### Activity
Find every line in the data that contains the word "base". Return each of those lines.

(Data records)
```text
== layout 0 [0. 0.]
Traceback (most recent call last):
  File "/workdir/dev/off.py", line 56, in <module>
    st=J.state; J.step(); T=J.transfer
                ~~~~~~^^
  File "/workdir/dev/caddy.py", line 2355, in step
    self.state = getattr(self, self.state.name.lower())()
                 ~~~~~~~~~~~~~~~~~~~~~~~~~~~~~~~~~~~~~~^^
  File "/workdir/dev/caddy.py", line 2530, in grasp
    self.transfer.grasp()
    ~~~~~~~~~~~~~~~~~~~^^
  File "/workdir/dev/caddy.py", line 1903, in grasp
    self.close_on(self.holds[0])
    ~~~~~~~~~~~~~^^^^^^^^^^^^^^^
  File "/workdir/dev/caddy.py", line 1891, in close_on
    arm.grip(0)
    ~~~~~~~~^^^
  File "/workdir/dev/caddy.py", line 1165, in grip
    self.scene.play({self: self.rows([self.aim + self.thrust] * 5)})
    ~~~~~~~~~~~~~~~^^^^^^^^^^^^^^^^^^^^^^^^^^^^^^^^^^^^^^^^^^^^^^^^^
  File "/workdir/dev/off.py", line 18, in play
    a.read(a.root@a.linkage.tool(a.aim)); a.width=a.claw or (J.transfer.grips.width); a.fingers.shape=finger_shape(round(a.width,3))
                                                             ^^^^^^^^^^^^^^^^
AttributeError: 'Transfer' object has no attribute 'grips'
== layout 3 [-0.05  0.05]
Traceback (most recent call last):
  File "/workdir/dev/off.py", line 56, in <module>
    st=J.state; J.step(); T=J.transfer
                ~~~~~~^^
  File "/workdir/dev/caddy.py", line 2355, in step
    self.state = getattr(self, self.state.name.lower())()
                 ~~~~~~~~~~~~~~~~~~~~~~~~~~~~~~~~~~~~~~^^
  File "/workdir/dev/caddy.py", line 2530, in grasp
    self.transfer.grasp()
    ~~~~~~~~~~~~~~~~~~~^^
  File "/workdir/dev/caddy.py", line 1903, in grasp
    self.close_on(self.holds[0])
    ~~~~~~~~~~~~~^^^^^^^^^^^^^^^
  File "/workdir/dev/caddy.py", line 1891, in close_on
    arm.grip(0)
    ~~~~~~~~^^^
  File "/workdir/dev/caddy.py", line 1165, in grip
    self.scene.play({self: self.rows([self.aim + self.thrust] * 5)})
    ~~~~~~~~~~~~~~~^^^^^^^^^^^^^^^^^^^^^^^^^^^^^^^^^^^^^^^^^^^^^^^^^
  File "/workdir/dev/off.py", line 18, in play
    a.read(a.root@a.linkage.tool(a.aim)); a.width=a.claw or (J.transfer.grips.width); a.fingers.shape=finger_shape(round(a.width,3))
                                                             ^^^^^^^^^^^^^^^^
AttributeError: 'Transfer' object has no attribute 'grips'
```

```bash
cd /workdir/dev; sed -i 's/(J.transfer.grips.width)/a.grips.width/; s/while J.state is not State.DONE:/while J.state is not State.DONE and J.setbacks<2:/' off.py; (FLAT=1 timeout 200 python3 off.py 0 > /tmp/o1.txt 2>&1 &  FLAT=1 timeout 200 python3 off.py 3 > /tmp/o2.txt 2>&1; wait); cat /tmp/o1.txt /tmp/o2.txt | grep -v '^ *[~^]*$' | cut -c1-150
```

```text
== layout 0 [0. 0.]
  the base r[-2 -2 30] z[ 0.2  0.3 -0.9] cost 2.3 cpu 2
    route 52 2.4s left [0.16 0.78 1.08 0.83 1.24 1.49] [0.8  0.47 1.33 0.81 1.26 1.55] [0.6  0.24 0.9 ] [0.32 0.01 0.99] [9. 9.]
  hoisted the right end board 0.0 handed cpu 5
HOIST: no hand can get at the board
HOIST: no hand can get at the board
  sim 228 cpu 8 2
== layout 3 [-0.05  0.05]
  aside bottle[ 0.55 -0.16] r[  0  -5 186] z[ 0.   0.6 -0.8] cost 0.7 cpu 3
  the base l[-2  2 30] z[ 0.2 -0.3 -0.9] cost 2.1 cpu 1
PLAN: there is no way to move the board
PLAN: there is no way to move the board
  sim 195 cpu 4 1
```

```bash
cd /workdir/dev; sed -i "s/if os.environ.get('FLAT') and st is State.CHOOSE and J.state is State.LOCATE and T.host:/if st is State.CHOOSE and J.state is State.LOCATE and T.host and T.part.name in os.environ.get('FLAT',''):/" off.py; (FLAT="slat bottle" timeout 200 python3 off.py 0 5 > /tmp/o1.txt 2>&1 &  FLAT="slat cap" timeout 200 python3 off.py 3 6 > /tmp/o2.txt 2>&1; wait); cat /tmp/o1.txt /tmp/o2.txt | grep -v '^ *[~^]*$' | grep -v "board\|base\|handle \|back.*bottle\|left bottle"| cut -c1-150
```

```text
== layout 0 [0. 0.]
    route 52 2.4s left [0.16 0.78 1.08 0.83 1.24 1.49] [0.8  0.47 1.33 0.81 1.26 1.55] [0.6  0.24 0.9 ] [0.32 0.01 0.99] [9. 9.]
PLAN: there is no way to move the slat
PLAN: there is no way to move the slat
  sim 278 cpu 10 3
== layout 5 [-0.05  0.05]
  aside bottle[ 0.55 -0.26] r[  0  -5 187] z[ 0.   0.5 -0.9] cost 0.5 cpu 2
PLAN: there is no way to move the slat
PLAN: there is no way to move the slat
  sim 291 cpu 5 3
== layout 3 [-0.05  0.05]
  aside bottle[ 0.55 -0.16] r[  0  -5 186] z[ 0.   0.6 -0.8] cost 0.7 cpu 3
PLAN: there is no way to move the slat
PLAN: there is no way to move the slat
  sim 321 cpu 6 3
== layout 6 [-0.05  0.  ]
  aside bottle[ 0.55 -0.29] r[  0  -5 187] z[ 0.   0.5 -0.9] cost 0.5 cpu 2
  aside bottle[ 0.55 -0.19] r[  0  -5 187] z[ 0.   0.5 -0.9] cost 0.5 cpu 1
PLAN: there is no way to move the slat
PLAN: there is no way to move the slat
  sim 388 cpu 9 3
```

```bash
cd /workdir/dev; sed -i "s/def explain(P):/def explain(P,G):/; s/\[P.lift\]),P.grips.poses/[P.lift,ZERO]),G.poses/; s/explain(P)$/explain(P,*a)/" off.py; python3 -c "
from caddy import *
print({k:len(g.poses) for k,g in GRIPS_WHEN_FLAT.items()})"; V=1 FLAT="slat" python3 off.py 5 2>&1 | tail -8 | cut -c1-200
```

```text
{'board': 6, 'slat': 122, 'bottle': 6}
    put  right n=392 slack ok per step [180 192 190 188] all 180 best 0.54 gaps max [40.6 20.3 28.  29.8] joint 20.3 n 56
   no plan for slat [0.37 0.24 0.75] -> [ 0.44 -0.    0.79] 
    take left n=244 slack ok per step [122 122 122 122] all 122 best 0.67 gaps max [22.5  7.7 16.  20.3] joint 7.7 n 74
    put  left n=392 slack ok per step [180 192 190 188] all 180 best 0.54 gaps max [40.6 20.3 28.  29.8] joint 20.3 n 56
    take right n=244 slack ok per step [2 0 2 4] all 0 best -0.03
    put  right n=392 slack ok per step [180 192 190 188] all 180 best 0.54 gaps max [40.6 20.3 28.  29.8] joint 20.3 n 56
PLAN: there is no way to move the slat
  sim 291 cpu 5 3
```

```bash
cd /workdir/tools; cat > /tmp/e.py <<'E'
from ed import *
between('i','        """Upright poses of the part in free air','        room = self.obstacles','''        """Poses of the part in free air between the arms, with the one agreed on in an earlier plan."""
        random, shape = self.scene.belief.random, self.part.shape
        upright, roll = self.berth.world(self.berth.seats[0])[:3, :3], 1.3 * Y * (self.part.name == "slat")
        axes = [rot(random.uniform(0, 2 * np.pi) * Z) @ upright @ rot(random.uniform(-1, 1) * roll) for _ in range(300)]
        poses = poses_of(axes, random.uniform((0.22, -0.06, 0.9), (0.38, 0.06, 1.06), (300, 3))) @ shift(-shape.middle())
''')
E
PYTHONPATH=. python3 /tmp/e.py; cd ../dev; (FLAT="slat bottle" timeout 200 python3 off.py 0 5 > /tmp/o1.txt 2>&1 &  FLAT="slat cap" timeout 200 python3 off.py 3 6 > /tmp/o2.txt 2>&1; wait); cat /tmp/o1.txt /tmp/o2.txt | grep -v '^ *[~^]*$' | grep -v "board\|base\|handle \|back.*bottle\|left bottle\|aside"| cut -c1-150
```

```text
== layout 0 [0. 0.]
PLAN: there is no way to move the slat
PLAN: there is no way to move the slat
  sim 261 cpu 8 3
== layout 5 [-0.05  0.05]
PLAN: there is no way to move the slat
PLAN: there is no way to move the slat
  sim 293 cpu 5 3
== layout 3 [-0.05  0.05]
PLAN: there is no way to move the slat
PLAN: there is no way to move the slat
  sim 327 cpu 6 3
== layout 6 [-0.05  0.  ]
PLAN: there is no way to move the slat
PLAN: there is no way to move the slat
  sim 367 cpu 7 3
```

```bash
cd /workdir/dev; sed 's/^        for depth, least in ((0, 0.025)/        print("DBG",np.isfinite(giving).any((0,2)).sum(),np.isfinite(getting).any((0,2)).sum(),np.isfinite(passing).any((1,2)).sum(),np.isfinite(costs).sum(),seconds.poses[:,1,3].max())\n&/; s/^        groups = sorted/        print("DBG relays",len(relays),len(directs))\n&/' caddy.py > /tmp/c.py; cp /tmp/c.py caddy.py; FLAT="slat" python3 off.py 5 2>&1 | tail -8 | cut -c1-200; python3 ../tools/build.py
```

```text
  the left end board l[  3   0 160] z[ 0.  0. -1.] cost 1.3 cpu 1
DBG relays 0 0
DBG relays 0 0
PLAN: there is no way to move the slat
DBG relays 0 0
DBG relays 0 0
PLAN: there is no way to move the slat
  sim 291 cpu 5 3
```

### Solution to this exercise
  the base r[-2 -2 30] z[ 0.2  0.3 -0.9] cost 2.3 cpu 2
  the base l[-2  2 30] z[ 0.2 -0.3 -0.9] cost 2.1 cpu 1
cd /workdir/dev; sed -i "s/if os.environ.get('FLAT') and st is State.CHOOSE and J.state is State.LOCATE and T.host:/if st is State.CHOOSE and J.state is State.LOCATE and T.host and T.part.name in os.environ.get('FLAT',''):/" off.py; (FLAT="slat bottle" timeout 200 python3 off.py 0 5 > /tmp/o1.txt 2>&1 &  FLAT="slat cap" timeout 200 python3 off.py 3 6 > /tmp/o2.txt 2>&1; wait); cat /tmp/o1.txt /tmp/o2.txt | grep -v '^ *[~^]*$' | grep -v "board\|base\|handle \|back.*bottle\|left bottle"| cut -c1-150
PYTHONPATH=. python3 /tmp/e.py; cd ../dev; (FLAT="slat bottle" timeout 200 python3 off.py 0 5 > /tmp/o1.txt 2>&1 &  FLAT="slat cap" timeout 200 python3 off.py 3 6 > /tmp/o2.txt 2>&1; wait); cat /tmp/o1.txt /tmp/o2.txt | grep -v '^ *[~^]*$' | grep -v "board\|base\|handle \|back.*bottle\|left bottle\|aside"| cut -c1-150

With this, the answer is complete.